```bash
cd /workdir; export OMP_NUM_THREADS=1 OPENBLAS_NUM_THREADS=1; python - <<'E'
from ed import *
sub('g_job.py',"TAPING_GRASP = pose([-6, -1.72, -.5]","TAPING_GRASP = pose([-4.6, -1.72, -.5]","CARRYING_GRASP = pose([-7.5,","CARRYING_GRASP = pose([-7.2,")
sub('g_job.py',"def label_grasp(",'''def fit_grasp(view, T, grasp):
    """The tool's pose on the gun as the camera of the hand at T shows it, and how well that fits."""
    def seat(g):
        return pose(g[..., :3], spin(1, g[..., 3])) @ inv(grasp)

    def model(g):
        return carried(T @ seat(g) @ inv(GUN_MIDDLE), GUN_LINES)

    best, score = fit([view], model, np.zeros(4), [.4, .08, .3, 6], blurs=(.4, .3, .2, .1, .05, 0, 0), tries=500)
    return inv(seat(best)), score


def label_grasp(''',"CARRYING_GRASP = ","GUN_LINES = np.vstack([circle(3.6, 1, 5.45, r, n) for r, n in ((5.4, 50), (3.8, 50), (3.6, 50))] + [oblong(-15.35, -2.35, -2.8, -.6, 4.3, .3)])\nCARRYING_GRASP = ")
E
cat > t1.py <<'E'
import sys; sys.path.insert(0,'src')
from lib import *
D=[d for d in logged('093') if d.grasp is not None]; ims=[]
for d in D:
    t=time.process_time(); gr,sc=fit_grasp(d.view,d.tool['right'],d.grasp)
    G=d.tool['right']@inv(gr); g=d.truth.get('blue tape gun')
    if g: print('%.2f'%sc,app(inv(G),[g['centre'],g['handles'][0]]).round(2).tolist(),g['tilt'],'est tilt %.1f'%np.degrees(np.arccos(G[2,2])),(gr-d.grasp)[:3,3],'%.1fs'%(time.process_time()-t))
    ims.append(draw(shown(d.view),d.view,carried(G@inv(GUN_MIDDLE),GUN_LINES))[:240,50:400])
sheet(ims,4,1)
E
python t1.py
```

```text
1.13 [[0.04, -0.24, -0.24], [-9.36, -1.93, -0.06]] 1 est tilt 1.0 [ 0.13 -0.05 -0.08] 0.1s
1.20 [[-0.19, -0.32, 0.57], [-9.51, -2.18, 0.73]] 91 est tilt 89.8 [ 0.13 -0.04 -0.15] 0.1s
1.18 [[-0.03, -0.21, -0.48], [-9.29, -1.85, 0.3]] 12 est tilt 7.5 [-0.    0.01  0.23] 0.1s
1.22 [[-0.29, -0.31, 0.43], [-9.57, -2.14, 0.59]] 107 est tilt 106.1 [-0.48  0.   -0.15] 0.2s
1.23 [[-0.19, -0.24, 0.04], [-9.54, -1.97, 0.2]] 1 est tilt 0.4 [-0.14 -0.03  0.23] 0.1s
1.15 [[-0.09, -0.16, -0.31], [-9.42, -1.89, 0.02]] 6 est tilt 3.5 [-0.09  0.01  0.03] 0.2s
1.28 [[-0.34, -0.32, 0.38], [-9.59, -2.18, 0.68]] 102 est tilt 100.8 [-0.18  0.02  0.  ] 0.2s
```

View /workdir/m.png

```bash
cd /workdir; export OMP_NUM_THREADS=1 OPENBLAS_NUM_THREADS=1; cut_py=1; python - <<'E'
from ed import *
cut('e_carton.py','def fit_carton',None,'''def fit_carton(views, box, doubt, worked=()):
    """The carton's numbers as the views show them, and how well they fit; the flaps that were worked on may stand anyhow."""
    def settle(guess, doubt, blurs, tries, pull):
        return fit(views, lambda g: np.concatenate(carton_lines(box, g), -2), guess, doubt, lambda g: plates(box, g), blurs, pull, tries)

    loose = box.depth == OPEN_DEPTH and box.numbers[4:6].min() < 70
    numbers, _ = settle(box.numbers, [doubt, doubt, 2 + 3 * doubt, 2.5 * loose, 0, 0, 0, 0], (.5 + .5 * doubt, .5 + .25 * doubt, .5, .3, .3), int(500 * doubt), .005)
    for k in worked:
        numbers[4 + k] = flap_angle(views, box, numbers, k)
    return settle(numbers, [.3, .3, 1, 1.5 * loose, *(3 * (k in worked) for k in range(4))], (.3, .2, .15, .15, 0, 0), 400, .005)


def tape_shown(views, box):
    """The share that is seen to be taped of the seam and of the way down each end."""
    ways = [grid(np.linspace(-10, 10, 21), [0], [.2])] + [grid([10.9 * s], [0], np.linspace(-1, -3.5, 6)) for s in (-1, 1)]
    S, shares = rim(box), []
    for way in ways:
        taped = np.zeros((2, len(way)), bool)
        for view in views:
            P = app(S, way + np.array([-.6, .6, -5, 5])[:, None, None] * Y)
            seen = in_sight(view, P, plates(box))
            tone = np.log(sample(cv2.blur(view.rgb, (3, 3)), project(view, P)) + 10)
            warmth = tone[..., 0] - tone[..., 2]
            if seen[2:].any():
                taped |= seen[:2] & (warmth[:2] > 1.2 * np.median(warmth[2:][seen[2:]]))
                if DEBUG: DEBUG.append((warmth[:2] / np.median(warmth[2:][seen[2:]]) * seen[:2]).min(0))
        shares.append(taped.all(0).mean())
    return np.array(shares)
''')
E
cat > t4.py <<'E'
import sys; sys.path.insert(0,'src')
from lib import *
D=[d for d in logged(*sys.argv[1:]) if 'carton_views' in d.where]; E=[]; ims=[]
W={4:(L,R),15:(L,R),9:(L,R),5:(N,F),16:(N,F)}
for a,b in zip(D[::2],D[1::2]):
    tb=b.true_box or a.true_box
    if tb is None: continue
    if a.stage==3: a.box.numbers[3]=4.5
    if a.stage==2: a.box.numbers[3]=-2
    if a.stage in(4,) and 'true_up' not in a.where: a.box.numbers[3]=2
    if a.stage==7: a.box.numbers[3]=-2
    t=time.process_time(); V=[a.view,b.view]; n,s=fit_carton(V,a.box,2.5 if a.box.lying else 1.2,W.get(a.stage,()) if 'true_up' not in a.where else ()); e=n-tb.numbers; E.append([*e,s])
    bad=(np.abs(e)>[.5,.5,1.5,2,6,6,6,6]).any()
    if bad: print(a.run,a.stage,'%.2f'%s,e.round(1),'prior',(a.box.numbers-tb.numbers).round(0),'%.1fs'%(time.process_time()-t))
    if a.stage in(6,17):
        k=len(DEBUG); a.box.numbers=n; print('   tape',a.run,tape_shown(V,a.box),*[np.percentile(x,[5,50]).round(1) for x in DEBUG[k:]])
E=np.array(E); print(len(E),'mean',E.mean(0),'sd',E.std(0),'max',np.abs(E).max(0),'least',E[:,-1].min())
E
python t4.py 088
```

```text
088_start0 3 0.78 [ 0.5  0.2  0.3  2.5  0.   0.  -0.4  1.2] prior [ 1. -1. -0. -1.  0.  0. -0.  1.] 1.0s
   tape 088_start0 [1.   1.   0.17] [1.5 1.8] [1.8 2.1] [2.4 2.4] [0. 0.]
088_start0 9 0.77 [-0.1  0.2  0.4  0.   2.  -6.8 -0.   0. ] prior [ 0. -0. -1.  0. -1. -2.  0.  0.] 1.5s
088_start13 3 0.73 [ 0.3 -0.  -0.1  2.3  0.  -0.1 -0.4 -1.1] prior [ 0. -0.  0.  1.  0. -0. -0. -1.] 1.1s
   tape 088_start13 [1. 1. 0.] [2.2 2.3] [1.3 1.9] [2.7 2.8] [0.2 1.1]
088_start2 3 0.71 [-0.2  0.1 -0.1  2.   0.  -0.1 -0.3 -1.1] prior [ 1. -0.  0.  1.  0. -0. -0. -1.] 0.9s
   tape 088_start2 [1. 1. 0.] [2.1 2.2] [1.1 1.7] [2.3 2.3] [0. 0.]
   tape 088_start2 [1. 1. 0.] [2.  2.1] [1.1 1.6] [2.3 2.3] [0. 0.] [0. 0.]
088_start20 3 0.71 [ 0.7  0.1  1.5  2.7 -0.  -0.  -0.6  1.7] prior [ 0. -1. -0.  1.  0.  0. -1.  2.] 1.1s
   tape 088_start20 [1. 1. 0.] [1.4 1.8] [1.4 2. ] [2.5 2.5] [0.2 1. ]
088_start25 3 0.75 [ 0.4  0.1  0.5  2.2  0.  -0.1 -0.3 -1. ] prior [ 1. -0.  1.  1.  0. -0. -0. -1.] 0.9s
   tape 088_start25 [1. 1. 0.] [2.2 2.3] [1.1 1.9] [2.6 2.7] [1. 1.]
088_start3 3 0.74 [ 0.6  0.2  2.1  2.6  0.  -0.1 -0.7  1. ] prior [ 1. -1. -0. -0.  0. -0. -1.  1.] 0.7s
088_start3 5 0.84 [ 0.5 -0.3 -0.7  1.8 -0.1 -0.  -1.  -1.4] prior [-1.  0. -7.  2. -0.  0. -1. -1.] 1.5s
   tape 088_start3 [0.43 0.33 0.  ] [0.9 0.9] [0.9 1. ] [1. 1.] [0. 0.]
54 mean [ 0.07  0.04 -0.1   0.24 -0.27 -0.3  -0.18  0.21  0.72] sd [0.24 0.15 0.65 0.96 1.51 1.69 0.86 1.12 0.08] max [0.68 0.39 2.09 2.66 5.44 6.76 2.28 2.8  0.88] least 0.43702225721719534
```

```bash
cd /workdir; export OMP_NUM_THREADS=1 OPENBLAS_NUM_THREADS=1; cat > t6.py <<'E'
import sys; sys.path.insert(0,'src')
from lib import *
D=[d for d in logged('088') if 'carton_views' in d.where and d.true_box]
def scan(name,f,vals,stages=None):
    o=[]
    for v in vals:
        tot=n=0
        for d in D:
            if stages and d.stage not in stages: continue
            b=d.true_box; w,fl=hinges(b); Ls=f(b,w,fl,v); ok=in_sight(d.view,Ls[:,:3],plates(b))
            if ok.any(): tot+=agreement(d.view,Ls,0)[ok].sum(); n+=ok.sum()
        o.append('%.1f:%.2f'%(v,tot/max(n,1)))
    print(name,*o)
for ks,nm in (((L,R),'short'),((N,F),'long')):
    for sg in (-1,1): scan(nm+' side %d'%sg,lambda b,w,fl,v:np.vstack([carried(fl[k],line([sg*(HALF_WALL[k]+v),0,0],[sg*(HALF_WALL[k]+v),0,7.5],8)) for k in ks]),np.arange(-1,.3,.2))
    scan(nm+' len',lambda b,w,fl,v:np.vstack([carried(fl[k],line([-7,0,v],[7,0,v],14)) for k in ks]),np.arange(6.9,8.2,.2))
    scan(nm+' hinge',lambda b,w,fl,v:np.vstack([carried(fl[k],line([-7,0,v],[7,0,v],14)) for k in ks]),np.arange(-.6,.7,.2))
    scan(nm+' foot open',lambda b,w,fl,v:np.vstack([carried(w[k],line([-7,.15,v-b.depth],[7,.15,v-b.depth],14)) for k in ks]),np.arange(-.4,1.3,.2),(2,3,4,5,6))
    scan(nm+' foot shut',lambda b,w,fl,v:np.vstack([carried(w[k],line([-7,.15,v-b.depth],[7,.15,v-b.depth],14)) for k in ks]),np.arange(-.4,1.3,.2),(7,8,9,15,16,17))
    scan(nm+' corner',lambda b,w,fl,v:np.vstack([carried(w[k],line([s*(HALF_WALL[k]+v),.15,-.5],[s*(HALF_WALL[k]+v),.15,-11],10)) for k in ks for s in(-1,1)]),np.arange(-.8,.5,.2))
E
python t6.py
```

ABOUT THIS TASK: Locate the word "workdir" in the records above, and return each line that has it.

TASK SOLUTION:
cd /workdir; export OMP_NUM_THREADS=1 OPENBLAS_NUM_THREADS=1; python - <<'E'
View /workdir/m.png
cd /workdir; export OMP_NUM_THREADS=1 OPENBLAS_NUM_THREADS=1; cut_py=1; python - <<'E'
cd /workdir; export OMP_NUM_THREADS=1 OPENBLAS_NUM_THREADS=1; cat > t6.py <<'E'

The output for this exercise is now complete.